How Philo-Semitic British Israelism Morphed into Anti-Semitic White Supremacism / Christian Identity

by Neil Godfrey

In a former life I was mixed up with British Israelism (the belief that the Anglo-Saxon races are the “lost ten tribes of Israel”) so recently I was interested to find a new research paper by J. M. Berger using British Israelism as a case study in how an innocuous if eccentric belief system was able to evolve into today’s antisemitic white supremacist Christian Identity movement. (I have posted details of Berger’s paper at the end of this post.)

The church I once belonged to embraced British Israelism as one of its core doctrines. When I wanted to learn more about the details of this belief-system I tracked down an old book-lined room of old wooden desks and chairs and tended by an old man representing what appeared to be the last gasping remnant of the “British Israel Association” in Brisbane, Queensland, Australia. I purchased some very old literature with quaint titles that I still have with me:

Most of those publications hold a special place for Jews: the Anglo-Saxon nations (British and American) may have been declared the descendants of the tribe of Joseph but the British royal family was esteemed as a branch of the Davidic dynasty. The tribe of Judah, the Jews, were welcomed as inheritors of the promise of “the sceptre” that would continue unbroken until the coming of the Messiah.
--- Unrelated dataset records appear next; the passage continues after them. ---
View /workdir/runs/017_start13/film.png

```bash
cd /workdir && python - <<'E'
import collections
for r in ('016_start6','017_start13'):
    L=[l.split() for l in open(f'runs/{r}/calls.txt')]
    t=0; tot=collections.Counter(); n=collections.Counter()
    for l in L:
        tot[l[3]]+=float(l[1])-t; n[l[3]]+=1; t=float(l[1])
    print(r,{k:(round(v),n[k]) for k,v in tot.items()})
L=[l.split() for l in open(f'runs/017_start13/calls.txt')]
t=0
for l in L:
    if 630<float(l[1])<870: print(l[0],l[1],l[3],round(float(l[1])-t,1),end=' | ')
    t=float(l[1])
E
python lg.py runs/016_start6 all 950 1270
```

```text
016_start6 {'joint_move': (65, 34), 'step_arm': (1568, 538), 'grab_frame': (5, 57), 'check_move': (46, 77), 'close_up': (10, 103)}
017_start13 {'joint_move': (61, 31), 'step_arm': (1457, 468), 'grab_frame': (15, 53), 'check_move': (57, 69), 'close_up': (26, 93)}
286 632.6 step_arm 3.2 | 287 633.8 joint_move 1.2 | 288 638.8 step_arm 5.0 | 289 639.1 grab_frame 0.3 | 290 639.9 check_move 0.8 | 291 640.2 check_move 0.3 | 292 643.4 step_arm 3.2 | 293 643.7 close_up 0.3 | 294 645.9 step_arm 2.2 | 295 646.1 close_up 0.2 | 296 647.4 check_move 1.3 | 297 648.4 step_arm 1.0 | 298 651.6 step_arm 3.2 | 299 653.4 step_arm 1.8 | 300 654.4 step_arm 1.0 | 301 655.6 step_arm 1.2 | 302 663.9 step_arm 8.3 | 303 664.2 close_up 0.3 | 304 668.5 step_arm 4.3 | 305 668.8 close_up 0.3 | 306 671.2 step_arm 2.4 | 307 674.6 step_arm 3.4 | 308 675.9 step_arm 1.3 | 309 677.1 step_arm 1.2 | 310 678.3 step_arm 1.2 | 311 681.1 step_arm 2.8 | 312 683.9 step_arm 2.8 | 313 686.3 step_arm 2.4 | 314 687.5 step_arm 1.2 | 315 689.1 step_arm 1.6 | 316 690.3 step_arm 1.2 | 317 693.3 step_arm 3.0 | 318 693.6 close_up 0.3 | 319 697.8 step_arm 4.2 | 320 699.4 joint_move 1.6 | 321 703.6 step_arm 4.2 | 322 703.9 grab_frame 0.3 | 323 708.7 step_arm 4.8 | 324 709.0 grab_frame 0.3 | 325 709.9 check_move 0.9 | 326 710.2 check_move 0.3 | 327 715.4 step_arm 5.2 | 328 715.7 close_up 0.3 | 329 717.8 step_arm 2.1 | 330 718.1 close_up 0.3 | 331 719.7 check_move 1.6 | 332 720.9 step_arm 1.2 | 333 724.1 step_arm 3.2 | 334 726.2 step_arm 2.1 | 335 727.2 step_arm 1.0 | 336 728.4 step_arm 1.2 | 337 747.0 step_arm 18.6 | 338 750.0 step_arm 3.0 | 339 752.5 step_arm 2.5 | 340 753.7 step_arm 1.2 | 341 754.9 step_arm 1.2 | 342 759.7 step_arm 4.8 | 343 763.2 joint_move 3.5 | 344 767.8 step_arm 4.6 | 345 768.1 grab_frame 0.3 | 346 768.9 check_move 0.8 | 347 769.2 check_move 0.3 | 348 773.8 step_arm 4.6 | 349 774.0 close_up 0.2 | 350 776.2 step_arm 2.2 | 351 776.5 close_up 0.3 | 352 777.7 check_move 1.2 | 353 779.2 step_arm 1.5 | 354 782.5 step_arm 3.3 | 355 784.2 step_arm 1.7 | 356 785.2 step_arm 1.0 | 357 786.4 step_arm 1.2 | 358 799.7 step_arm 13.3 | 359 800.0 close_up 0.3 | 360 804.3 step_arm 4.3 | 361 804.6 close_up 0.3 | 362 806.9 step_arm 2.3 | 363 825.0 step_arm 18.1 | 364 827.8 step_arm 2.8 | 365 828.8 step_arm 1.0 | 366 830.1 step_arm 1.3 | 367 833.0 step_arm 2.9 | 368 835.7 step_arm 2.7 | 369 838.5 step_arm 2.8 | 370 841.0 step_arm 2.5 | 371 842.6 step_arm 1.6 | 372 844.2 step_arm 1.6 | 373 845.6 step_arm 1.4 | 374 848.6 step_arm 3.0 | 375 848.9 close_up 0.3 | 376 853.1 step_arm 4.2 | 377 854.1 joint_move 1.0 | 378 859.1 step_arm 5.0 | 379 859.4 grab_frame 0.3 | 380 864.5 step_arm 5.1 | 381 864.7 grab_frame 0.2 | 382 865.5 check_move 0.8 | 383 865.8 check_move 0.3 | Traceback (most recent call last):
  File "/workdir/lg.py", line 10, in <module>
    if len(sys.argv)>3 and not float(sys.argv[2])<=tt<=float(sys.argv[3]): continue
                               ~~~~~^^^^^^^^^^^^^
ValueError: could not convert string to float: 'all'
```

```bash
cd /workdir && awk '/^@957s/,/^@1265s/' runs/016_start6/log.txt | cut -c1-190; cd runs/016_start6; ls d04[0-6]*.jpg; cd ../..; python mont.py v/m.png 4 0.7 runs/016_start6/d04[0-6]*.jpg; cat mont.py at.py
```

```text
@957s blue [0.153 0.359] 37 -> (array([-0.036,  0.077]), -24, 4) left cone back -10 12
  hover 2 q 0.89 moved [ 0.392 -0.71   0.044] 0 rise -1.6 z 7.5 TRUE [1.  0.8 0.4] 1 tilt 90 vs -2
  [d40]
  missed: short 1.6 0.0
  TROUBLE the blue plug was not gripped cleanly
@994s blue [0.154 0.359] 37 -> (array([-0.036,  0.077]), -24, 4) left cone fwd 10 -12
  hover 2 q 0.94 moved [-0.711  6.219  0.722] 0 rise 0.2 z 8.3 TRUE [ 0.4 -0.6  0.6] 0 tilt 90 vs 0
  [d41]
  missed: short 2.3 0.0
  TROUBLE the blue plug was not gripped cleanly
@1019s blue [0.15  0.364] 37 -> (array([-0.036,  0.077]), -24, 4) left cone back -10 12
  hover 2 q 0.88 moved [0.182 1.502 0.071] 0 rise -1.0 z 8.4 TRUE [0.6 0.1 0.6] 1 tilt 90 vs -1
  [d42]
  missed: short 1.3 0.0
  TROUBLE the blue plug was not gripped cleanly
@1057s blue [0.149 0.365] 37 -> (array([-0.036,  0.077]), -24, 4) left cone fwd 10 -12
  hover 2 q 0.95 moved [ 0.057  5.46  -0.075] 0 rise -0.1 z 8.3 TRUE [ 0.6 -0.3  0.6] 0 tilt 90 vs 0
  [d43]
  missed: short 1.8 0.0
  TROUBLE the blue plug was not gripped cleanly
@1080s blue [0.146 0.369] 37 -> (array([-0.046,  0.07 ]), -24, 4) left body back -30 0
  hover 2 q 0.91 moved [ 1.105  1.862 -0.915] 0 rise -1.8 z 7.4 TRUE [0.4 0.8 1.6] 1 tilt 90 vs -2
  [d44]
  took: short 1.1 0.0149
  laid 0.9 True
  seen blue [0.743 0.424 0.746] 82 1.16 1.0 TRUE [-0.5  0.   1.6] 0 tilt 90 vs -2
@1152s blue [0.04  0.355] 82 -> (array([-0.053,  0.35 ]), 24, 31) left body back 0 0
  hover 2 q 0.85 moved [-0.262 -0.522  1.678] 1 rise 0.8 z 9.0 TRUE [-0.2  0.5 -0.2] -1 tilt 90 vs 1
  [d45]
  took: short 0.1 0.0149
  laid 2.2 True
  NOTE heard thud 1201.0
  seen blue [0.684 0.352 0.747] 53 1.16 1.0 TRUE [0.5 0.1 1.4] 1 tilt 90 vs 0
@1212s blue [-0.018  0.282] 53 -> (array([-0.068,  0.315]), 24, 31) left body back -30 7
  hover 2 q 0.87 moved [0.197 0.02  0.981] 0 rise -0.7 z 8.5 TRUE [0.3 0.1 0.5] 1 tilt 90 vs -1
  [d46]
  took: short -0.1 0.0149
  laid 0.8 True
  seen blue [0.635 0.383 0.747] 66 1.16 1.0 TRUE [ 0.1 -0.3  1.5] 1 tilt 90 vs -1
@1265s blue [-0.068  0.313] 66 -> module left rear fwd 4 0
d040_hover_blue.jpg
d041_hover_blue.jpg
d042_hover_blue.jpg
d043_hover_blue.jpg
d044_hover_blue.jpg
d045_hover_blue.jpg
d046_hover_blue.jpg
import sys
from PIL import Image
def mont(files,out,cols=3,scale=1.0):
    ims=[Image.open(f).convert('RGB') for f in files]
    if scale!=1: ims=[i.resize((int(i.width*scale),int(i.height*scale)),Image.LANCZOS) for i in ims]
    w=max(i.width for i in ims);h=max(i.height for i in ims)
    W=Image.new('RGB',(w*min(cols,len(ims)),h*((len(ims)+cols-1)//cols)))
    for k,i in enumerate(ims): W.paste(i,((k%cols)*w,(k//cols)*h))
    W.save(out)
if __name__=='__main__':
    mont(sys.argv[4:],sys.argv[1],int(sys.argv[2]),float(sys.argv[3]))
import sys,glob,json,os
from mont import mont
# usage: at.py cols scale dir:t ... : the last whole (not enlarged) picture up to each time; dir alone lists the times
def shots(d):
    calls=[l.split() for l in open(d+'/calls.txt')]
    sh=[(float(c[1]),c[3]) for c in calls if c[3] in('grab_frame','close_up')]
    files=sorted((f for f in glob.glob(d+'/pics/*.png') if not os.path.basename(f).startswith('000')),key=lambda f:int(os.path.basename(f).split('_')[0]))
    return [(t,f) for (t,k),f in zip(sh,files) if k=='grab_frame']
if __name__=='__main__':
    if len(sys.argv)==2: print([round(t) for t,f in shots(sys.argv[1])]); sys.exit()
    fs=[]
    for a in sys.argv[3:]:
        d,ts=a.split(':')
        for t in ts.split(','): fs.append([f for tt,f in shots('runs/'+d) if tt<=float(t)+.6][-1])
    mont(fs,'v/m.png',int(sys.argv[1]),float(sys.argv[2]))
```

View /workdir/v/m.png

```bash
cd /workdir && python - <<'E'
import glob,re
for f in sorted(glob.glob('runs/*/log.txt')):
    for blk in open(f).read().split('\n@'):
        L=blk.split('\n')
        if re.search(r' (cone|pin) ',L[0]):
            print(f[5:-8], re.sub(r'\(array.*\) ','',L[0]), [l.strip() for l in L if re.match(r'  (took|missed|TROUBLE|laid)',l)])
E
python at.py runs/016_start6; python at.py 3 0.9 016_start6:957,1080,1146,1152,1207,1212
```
So how could such a belief system evolve into a racist, even a violent, outfit?

It is impossible to cover the details of Berger’s discussion here but I can hit a few highlights. (This post does not do justice to Berger’s theoretical argument.)

It will be helpful to understand some basic principles of British Israelism.

Of primary importance is the distinction between the terms Israel and Jew. Israel is said to refer primarily to the ten tribes who made up the Bible’s kingdom of the north, based at Samaria, while the term Judah, from which we have Jews, was the name of the southern kingdom with its royal city of Jerusalem. Thus Israel refers to the northern ten tribes, the kingdom conquered by Assyria in the 720s, while the Jews belonged to the southern kingdom up to the time of the Babylonian captivity.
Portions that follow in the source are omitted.